When Emily was age 21 and Henry Skinner Fillebrown was age 26 they became the parents of Sylvestus Lincoln Fillebrown May 4, 1865 in Somerville, Middlesex County, Massachusetts.(11605) His Death Certificate states the place of birth to have been East Cambridge. It is noted that he was born 19 days after Abraham Lincoln died and this leads to the speculation that his middle name was chosen to honor the President.
Emily, as Henry's wife, resided with him in Meriden, New Haven County, Connecticut circa 1878.(11606) He resided in Meriden for ten years.

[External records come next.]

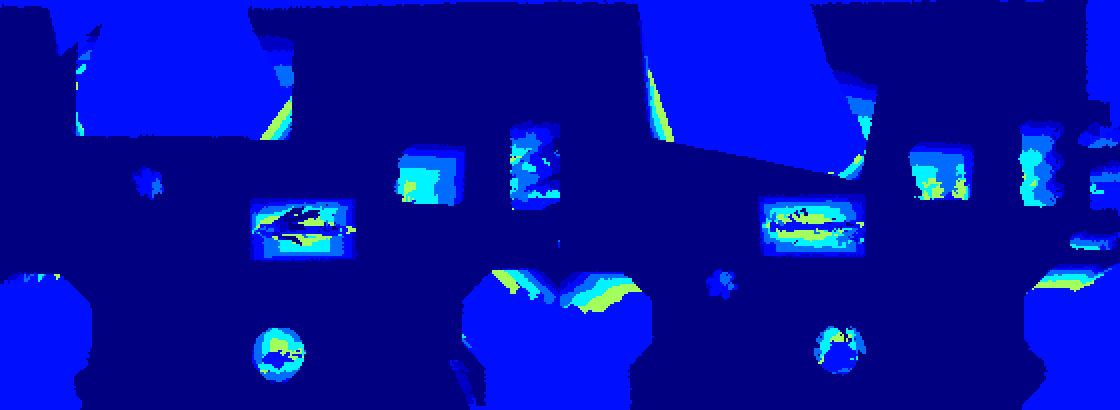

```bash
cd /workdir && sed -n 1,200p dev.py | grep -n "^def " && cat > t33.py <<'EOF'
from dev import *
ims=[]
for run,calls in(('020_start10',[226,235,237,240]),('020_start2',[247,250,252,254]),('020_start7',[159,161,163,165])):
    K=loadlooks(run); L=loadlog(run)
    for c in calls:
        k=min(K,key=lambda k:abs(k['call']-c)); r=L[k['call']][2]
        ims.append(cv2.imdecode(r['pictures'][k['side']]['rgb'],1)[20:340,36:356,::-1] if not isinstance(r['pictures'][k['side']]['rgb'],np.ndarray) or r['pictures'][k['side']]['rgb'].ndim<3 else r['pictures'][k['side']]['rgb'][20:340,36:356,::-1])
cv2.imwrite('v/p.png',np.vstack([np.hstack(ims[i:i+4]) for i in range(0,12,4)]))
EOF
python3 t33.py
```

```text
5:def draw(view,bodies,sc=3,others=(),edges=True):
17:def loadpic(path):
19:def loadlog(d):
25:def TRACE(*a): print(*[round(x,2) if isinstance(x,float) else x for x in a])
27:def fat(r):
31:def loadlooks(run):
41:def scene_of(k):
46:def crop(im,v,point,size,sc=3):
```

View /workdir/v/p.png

This is a family picture.(11607) This was probably taken at their home at 52 Hillside Drive Medford, Massachusetts before 1909. Note that Henry is not with the family and also note the "52" on the door frame and the fact that it was their address on the 1910 U.S. Population Census but not on the 1900 census.
Emily was listed as Henry Skinner Fillebrown's wife on the 1910 Census in Medford, Middlesex County, Massachusetts.(11608) Emily, as Henry's wife, resided with him in Medford Hillside, Middlesex County, Massachusetts circa 1910.(11609) The address was 52 Hillside Road where the family had lived for about fifteen years by 1910. At the time of the 1910 Census Henry and Emily owned the house and their son, Sylvestus and his family lived there as renters.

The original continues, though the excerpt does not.